18.08.2016

Gesellschaftliches Engagement für Flutopfer

Der Regionalgeschäftsführer AMEOS Süd, Rudolf Schnauhuber, überreichte Simbachs Bürgermeister Klaus Schmid und Christa Kick, 3. Bürgermeisterin, einen symbolischen Scheck in Höhe von 4.000 € für die Opfer der Flutkatastrophe vom 1. Juni. „Als ortsansässige Klinika halten wir es für unsere gesellschaftliche Verpflichtung unseren Teil zur Unterstützung der Flutopfer beizutragen. Der Vorstand hat deshalb beschlossen, die Betroffenen finanziell zu unterstützen und für sie und die Helfer, die unter anhaltenden psychischen Belastungen leiden, zusätzliche Therapieplätze für eine Kriseninterventionsbehandlung zur Verfügung zu stellen“, erklärte Rudolf Schnauhuber bei der Scheckübergabe.

 

„Ich danke der AMEOS Gruppe und speziell den Simbacher AMEOS Klinika für die finanzielle Unterstützung zugunsten der Simbacher Flutopfer“, sagte Bürgermeister Klaus Schmid und fuhr fort: „Ebenso wichtig erachte ich die therapeutischen Hilfen der AMEOS Klinika, denn viele Menschen in Simbach sind schwer traumatisiert, sei es durch das persönliche Erleben der Flut am 1. Juni oder durch die aktuelle Situation, in der viele nicht wissen, wie es für sie weitergehen wird.“

 

Von den gewaltigen Ausmaßen der Flut waren auch einige Mitarbeiter der beiden Simbacher AMEOS Klinika teilweise stark betroffen. „In unserer Verantwortung als Arbeitgeber hatten wir uns deshalb in den Tagen nach der Flutwelle entschieden schnell und unbürokratisch Hilfe zu leisten“, erläuterte Dr.

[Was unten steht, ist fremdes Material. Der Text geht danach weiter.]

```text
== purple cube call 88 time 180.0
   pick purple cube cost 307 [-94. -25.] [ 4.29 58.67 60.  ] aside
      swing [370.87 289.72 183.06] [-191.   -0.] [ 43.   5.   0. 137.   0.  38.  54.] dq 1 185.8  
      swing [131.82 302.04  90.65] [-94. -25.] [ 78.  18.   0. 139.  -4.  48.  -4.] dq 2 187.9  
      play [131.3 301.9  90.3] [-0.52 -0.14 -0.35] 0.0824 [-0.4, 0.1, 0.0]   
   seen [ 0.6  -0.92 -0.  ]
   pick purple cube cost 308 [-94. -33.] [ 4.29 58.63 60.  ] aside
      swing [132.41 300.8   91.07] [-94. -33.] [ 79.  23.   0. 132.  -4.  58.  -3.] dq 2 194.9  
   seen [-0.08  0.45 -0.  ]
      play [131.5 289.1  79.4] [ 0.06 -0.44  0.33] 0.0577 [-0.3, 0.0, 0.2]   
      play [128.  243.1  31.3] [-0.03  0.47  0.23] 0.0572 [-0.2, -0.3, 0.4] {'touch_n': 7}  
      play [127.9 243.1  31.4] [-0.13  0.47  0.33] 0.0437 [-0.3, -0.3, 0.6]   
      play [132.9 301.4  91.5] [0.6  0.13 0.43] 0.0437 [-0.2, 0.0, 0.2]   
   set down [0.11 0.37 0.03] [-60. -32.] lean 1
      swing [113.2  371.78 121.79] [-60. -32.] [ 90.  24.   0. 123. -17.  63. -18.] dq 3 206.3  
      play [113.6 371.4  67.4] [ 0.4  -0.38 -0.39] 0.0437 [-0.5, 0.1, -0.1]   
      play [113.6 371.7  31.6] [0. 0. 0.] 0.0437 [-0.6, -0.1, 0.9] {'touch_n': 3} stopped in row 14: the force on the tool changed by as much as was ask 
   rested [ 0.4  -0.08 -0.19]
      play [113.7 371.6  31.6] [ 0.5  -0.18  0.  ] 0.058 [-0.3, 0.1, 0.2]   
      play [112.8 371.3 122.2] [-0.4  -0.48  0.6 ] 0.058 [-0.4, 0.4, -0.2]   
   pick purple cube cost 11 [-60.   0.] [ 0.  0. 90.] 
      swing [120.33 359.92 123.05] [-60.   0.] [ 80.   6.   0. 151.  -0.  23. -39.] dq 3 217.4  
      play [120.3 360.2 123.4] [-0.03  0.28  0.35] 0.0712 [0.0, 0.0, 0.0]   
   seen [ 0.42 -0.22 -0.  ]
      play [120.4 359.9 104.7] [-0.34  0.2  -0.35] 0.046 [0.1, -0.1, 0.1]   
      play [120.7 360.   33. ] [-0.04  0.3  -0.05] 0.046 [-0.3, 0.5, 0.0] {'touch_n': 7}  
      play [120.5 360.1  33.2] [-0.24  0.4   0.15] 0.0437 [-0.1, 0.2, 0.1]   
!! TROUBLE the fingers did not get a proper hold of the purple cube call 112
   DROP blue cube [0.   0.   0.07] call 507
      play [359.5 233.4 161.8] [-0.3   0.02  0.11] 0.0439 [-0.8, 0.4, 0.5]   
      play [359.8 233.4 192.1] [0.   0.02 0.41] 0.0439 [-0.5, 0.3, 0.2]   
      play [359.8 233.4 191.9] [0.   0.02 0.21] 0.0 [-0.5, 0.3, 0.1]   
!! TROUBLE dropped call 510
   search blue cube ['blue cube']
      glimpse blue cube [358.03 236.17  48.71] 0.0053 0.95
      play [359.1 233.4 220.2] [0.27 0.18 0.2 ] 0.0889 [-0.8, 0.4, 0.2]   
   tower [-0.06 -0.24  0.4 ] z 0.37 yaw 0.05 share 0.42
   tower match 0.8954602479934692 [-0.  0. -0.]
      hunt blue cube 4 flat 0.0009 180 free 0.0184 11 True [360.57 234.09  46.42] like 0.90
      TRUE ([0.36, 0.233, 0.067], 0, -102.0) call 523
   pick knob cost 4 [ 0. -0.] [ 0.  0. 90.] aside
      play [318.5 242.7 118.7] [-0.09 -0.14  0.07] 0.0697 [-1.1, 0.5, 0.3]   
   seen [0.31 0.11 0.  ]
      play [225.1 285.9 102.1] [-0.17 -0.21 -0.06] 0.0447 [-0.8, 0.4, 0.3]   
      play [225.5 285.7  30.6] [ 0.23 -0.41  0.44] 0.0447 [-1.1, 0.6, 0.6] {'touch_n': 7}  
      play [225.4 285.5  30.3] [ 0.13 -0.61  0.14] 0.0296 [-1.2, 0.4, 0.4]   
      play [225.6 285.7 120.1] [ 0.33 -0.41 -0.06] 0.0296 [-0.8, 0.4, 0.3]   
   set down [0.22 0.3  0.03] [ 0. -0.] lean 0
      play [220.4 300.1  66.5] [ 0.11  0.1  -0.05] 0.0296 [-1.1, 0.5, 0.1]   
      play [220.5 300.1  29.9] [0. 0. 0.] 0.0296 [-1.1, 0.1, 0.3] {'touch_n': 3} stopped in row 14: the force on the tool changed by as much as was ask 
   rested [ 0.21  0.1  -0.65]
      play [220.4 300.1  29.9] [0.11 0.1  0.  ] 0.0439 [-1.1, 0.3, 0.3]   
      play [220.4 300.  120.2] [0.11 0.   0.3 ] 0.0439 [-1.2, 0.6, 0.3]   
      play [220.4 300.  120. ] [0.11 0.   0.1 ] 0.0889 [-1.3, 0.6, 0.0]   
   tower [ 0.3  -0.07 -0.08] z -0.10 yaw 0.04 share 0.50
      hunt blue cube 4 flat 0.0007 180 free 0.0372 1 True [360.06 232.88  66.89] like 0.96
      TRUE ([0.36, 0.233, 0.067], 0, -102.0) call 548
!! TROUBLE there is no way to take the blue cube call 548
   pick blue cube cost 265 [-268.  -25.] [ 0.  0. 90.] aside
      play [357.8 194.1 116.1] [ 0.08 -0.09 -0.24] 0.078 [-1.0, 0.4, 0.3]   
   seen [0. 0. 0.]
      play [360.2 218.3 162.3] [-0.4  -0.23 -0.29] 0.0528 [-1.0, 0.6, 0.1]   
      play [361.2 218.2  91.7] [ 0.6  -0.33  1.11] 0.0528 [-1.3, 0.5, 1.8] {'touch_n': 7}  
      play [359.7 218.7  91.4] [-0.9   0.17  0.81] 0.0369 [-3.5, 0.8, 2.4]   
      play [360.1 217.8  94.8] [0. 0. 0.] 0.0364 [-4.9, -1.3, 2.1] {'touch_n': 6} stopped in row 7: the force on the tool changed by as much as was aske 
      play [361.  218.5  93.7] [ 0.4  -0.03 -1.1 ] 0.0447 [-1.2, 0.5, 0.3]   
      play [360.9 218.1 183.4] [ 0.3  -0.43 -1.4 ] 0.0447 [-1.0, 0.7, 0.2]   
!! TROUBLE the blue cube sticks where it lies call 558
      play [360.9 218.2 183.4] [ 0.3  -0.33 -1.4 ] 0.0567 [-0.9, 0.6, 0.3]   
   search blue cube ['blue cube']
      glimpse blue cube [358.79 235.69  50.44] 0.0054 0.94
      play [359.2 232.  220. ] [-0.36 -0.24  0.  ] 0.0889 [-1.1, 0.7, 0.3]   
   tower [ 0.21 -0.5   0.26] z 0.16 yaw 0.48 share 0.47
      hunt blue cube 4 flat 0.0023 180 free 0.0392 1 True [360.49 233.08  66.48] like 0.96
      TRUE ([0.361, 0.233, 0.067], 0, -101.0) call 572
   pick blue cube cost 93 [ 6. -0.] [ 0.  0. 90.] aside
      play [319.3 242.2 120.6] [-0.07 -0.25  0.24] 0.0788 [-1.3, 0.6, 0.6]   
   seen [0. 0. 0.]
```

Andreas Hartung, operativer Vorstand der AMEOS Gruppe für die Regionen Süd und Ost, bei der Veranstaltung. „Jeder dieser Mitarbeiter erhielt eine einmalige finanzielle Unterstützung als Spende, insgesamt wurden 6.600 € ausgeschüttet und die Flutbetroffenen konnten unmittelbar nach der Katastrophe Sonderurlaub nehmen.“ Dank des hohen Engagements aller Mitarbeiter war es trotz der erschwerten Bedingungen, wie z. B. Strom- und Wasserausfall, in den Tagen nach der Katastrophe möglich, den Krankenhausbetrieb für die Patienten aufrecht erhalten werden.

 

Flutopfer und Helfer, mit anhaltenden psychischen Belastungen können sich für eine therapeutische Unterstützung direkt an Dr. Margarete Liebmann wenden, Telefonnummer: +49 (0) 176 300 63 453. Eine ärztliche Überweisung ist nicht erforderlich. Die Fachärztin für Psychiatrie und Psychotherapie, Leitende Oberärztin und Teamleiterin der Transkulturellen Akutstation im AMEOS Klinikum Inntal wird sich persönlich der Behandlungsanfrage annehmen und ein zeitnahes Erstgespräch vereinbaren.